Le processus électoral est «un travail permanent et constant et non conjoncturel», a indiqué, hier, le président de la Haute instance indépendante de surveillance des élections (Hiise) Abdelwahab Derbal. Le parfaire «exige le respect de la loi et la contribution de tout un chacun pour aboutir à des élections propres et intègres», a soutenu M. Derbal sur les ondes de la Radio nationale. En plus des moyens et textes organisationnels relatifs aux élections, le président de la Hiise a mis en avant l’importance de la formation de tous les intervenants dans le processus électoral, y compris les membres de l’Instance. Il a rappelé que des sessions de formation ont été organisées en 2018 sur les missions de la Hiise qui doit être «une instance de surveillance reposant sur des bases scientifiques efficientes». A propos de la révision et de l’assainissement des listes électorales dans les communes, le même responsable a insisté sur la formation des agents en charge de cette mission. S’exprimant sur la convocation du corps électoral pour l’organisation de la présidentielle dans les délais, il dira que cette démarche «illustre clairement que l’Algérie assure le premier gage dans le processus démocratique», considérant que le respect des délais des échéances faisait partie «des plus importantes normes internationales de bonne gouvernance».

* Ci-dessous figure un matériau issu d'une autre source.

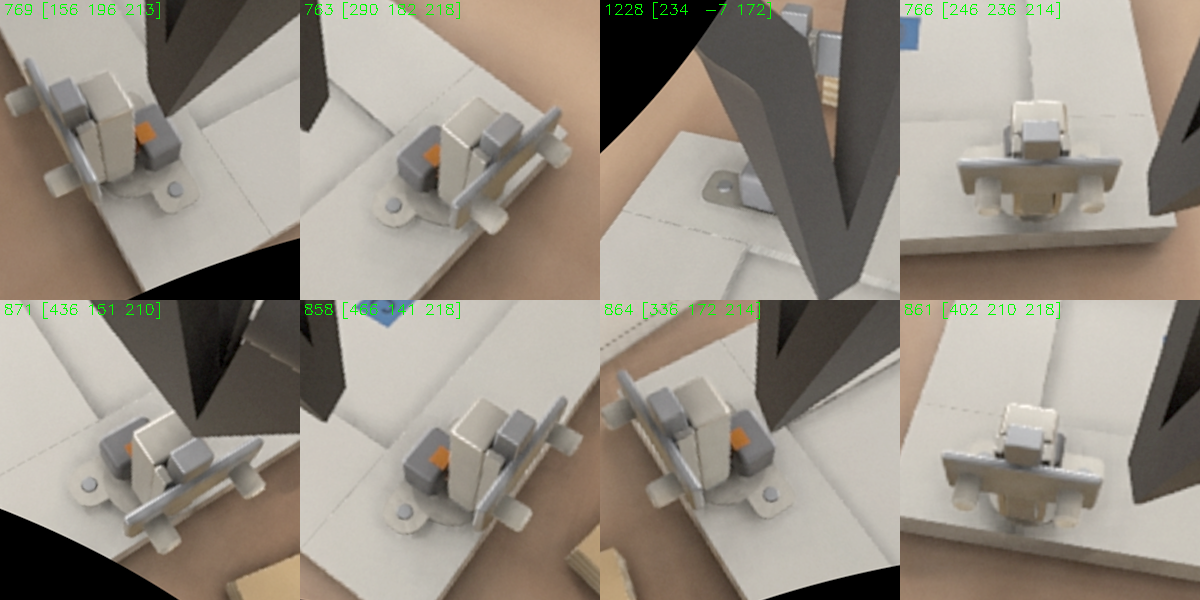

De nouveaux membres nommés par Bouteflika
Par ailleurs, la Hiise accueille de nouveaux membres nommés par décret présidentiel publié au dernier Journal Officiel. Au nombre de 20 magistrats et 13 «compétences indépendantes», choisies parmi la société civile, ces nouveaux membres viennent remplacer d’anciens membres au sein de cette instance chargée de superviser le déroulement du scrutin présidentiel dans ses différentes étapes. La nomination des magistrats s’est faite suite aux propositions émanant du Conseil supérieur de la magistrature, alors que les  «compétences indépendantes» sont nommées, par le même décret, suite aux propositions faites par le Comité ad hoc chargé de proposer ce type de profil. La présidentielle d’avril prochain sera le premier rendez-vous électoral du genre dans l’histoire de l’Algérie à se dérouler sous la supervision de la Hiise. D’où apparemment la décision prise par le président de la République de lui insuffler un nouveau souffle par la nomination en son sein de nouveaux membres et de rendre son intervention plus efficace dans le cadre d’un scrutin décisif pour l’avenir du pays.